Despite its minimal contribution to global greenhouse gas emissions, Pakistan ranks as the 8th most vulnerable country to climate change, as per the Global Climate Risk Index 2021.

The increasing frequency and intensity of climatic events will worsen Pakistan's situation, establishing harmful feedback loops between climate vulnerability and multidimensional poverty. Hence, it is crucial to ensure that economic development is climate sensitive and aligned with sustainability principles.

Approximately 40% of global carbon emissions stem from energy production, with fossil fuel consumption contributing to roughly 50% of greenhouse gas (GHG) emissions. In Pakistan, the largest share of energy consumption, amounting to 36 percent, is attributed to the industrial sector.

Regrettably, a significant number of industrial units exhibit high energy intensity, resulting in notable energy losses across their assembly lines. As a consequence, this gives rise to escalating energy expenditures and diminished productivity.

Energy costs, ranging from 20 percent to 50 percent of total production costs in various industrial units, have a detrimental impact on both the financial stability and competitiveness of the Pakistani industry in export markets. According to OECD, SMEs in particular have immensely impacted by inflation as a result of soaring energy prices worldwide.

In Pakistan, the SME segment is faced with multifaceted challenges on top of which the energy crisis compounds. Due to high cost of energy imports and rupee depreciation, inflation peaked around 38% in May 2023.

In such a scenario, SMEs are compelled to focus on managing costs and keeping afloat rather than innovation and growth, which is detrimental to entrepreneurship culture.

Support to the SME sector through public and private initiatives must also consider mechanisms that can facilitate a green transition to help SMEs become more resilient and able to weather future market uncertainties and energy-related challenges, while also contributing to GHG reduction and avoidance.

SMEDA reports that there is a dearth of awareness and expertise within SMEs regarding energy-saving practices and the acquisition of skills necessary to attain optimal energy management. Hence in addition to fiscal support and financial incentives, capacity building needs must also be considered.

The Alternative and Renewable Energy (ARE) policy was introduced in 2019 with the aim to improve the share of renewable energy in the country's energy mix to 30% by 2030.

In line with this, regulators such as SBP and SECP implemented policies to stimulate local investment towards renewable and green transition projects. On the capital markets front the SECP issued guidelines in June 2021 for the issuance of green bonds and sukuks in Pakistan.

Consistent with this development, Pakistan launched its inaugural Green Eurobond, the Indus Bond, which was oversubscribed by international investors and reached nearly USD 3 billion, demonstrating a significant appetite for Green Bonds in Pakistan.
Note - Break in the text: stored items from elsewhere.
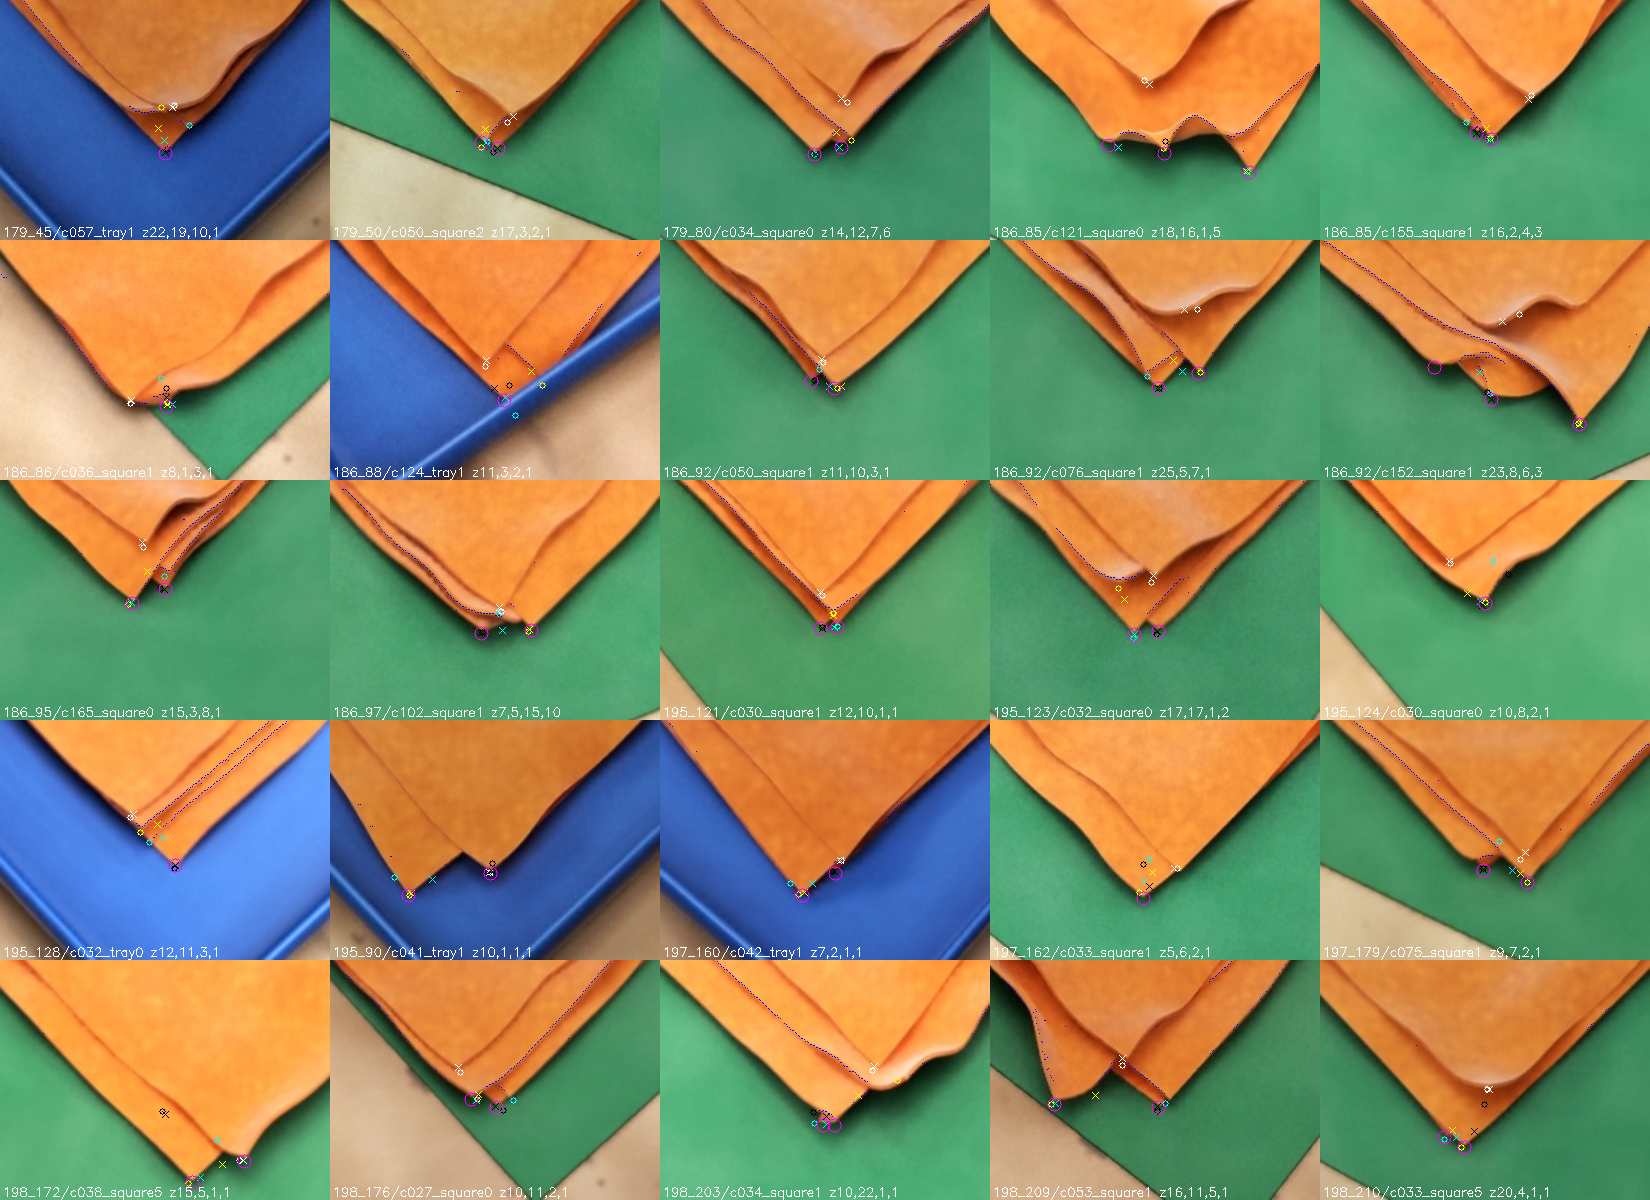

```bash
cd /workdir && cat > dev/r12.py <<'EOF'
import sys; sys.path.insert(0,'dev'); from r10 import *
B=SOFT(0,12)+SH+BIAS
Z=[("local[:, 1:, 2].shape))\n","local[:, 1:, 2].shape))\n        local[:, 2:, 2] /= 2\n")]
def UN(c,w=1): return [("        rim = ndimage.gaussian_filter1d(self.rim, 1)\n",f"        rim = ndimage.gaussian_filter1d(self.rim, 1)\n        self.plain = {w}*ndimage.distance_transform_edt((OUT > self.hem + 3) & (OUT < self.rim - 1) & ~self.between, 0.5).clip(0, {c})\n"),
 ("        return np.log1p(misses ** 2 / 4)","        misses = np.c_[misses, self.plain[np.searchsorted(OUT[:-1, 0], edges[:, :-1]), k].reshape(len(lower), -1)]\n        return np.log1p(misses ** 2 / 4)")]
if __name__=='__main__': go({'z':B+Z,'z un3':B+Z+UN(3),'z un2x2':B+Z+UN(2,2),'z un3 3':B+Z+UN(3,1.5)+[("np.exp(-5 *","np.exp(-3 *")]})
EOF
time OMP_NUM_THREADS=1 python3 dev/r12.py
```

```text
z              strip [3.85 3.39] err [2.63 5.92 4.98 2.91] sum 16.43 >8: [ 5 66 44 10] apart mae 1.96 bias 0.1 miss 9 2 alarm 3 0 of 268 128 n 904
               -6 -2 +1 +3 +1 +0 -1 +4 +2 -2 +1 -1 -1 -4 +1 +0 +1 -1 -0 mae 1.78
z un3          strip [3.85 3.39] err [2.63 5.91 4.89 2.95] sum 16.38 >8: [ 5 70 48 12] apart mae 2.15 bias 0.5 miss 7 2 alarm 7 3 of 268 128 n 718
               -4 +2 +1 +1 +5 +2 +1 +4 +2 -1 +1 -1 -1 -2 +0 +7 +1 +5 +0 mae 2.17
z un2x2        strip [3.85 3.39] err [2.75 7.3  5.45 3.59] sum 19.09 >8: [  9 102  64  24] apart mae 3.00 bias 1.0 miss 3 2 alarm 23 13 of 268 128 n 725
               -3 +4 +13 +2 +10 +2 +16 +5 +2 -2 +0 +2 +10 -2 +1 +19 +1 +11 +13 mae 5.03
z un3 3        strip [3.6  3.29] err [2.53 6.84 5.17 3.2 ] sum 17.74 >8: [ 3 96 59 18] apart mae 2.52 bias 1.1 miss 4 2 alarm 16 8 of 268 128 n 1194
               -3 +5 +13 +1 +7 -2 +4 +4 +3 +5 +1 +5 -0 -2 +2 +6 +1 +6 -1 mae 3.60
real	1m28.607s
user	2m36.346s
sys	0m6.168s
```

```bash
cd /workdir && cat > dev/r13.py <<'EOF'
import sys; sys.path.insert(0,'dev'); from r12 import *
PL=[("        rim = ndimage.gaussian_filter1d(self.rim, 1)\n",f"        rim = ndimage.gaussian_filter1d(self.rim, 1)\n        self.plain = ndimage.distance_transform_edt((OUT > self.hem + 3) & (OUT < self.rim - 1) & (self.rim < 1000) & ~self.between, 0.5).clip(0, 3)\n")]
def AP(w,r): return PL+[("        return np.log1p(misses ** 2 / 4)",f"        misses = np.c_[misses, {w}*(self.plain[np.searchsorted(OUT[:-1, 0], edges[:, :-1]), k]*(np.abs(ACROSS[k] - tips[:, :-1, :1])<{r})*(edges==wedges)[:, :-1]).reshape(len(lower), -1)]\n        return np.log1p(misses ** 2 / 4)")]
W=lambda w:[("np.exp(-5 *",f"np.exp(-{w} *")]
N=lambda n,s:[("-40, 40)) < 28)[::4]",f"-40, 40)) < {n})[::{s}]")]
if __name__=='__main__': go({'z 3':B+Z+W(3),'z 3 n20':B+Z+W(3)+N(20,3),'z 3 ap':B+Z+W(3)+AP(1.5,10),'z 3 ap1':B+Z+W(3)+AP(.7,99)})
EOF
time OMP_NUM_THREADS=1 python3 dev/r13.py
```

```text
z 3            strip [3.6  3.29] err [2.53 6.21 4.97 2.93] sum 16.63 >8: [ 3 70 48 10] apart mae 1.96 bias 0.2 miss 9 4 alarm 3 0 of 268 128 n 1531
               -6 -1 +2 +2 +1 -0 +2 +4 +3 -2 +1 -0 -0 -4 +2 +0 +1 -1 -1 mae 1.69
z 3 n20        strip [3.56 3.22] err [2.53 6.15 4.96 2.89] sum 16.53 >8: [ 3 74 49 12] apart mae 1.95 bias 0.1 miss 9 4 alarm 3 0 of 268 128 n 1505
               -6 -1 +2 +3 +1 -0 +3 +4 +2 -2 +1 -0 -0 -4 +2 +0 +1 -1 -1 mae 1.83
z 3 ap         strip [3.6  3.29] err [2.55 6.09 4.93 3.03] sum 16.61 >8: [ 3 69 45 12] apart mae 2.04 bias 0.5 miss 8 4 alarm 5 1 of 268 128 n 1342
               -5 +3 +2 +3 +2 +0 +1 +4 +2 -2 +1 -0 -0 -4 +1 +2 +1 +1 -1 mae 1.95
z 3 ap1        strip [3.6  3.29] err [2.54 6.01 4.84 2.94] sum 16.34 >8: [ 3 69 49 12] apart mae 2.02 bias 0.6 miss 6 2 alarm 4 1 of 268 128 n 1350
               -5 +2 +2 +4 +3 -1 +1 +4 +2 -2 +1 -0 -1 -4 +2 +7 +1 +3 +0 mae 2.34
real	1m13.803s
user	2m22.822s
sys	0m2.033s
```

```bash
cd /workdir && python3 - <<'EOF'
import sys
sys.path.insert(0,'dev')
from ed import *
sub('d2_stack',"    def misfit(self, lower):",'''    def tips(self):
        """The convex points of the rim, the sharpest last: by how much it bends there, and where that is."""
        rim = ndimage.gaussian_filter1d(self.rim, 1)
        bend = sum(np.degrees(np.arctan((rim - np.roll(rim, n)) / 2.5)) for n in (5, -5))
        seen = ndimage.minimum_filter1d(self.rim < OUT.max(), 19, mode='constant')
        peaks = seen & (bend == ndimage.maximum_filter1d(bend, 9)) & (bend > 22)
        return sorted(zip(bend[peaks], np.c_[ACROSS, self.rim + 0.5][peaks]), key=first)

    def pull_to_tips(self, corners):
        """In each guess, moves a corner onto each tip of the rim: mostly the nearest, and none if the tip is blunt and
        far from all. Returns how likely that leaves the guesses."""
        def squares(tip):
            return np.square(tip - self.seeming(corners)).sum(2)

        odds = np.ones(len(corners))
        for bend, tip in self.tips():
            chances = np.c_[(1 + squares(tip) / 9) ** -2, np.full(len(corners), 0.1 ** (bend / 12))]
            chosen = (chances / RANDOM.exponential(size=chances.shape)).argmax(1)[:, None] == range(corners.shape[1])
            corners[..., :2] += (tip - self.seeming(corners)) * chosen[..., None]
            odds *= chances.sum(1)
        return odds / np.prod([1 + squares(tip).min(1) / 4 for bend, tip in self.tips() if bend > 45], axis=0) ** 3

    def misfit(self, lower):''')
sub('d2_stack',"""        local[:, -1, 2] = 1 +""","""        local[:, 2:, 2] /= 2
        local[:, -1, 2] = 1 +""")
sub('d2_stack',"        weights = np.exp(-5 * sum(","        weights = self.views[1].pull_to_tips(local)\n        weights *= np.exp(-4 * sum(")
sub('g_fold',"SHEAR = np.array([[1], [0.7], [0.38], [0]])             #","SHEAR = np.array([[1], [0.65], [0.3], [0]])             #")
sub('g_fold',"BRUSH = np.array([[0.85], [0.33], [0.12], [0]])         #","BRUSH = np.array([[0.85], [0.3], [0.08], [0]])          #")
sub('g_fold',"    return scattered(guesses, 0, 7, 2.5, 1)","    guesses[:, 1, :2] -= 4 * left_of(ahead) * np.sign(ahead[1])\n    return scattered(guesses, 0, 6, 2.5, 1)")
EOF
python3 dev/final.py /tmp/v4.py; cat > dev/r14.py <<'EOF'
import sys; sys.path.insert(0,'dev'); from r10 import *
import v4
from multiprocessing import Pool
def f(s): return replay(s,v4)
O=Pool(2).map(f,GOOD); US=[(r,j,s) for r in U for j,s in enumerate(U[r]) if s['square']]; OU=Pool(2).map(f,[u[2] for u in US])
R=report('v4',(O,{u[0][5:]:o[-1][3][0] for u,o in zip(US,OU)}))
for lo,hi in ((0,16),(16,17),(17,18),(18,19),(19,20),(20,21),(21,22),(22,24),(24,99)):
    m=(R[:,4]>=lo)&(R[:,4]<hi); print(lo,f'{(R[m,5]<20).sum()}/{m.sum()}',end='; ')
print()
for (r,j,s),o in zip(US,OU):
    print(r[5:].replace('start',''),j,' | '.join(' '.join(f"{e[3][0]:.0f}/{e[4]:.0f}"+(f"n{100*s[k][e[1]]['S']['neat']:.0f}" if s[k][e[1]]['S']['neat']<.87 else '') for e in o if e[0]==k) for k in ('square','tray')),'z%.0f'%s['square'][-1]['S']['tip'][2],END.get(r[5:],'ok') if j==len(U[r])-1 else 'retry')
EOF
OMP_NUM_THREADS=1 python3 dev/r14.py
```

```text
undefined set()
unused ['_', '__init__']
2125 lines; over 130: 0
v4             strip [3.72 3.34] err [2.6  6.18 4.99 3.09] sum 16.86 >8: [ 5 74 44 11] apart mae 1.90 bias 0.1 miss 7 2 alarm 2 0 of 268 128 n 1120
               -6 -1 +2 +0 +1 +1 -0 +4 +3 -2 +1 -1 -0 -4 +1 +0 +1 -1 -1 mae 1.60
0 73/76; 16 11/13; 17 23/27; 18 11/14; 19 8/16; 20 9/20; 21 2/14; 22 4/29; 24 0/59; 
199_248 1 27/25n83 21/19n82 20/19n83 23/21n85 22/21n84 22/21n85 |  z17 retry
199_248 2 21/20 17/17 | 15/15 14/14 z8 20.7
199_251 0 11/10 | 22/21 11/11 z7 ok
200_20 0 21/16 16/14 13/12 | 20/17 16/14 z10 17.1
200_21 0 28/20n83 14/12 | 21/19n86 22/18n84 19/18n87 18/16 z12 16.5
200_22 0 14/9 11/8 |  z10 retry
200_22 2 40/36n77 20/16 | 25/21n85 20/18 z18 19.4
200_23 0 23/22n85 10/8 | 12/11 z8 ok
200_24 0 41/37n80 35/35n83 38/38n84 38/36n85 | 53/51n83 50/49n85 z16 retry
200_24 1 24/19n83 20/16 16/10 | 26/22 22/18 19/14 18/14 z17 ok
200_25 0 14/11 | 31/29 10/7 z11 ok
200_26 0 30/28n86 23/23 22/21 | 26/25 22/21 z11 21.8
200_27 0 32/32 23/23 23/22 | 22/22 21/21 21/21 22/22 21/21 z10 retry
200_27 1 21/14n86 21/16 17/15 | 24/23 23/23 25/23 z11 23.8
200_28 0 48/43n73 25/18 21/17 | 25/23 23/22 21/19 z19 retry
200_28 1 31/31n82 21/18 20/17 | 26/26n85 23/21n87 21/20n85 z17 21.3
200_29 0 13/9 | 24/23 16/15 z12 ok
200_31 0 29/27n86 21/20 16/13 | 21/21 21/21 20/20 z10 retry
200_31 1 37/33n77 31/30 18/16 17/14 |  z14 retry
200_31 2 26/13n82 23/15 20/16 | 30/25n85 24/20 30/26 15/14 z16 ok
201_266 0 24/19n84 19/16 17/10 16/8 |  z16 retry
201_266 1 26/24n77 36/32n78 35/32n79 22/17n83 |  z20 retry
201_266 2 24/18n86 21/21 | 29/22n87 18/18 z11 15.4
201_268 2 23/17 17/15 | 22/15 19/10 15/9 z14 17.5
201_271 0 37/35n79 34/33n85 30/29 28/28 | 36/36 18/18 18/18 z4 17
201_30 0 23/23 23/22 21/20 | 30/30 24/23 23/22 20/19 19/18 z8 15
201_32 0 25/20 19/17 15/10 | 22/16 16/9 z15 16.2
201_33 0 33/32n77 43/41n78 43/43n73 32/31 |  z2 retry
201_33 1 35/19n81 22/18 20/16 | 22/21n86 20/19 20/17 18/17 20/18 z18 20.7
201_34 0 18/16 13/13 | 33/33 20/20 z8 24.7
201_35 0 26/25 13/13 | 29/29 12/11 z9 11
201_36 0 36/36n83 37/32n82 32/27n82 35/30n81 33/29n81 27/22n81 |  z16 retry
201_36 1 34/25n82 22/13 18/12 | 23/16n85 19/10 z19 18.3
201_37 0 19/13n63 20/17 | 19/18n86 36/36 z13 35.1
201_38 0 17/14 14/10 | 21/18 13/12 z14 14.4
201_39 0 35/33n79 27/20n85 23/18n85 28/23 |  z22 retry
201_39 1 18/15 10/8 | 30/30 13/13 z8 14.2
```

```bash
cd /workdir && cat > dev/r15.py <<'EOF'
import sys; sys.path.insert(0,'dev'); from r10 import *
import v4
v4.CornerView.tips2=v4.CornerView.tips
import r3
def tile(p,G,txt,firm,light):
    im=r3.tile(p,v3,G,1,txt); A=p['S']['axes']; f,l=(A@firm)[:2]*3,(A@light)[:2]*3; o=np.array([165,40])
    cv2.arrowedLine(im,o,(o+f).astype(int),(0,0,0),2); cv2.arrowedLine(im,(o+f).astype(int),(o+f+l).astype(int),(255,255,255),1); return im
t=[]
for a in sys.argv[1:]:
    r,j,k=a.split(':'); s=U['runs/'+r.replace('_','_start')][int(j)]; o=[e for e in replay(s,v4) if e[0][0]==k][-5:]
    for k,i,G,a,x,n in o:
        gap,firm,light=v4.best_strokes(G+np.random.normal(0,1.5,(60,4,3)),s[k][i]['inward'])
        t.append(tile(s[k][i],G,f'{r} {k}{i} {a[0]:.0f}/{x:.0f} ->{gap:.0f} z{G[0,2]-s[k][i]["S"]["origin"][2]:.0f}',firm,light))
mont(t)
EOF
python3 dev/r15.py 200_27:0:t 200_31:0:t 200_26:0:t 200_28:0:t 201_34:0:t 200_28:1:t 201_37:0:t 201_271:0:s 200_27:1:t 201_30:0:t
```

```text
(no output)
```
Green bonds can potentially bridge the financing gap by offering dedicated funding for SMEs to upgrade and adopt energy-efficient technologies, renewable energy installations and eco-friendly production processes.

Furthermore, efforts towards sustainability can be propelled through a triple-bottom line focus by financial institutions.

The SBP introduced the Green Banking Guidelines in 2017, which emphasize environmental risk management for banks by providing guidelines for banks to develop their own green financing products and services, focusing on risk assessment and mitigation related to environmental issues.

This is a key step as incorporating sustainability standards in SME focused financing programs can essentially make them vehicles for promoting climate sustainability.

In addition, doing so can make financial intermediaries eligible to receive investment from global climate financiers and then on-lend. This can incentivize businesses to adhere to sustainability requirements to access financing from such programs.

For instance, the Green Climate Fund (GCF) is a global vehicle for mobilizing climate finance, a key opportunity for the Pakistani financial sector to take advantage of Currently, only one corporate bank, JS bank, has been accreditation by GCF in Pakistan.

A major barrier towards green transition is cost. A positive development in this regard has been increased fiscal support towards renewable and energy efficiency in the new budget for FY24.

The government has provided relief measures to the renewable energy sector by exempting customs duty on import of equipment and inputs for manufacturing of solar panels, inverters and batteries by producers and assembling units. This has two main implications - one, it promotes the development of a green manufacturing value chain which SMEs can be an important part of, and secondly, it lowers the overall cost of green transitioning for businesses.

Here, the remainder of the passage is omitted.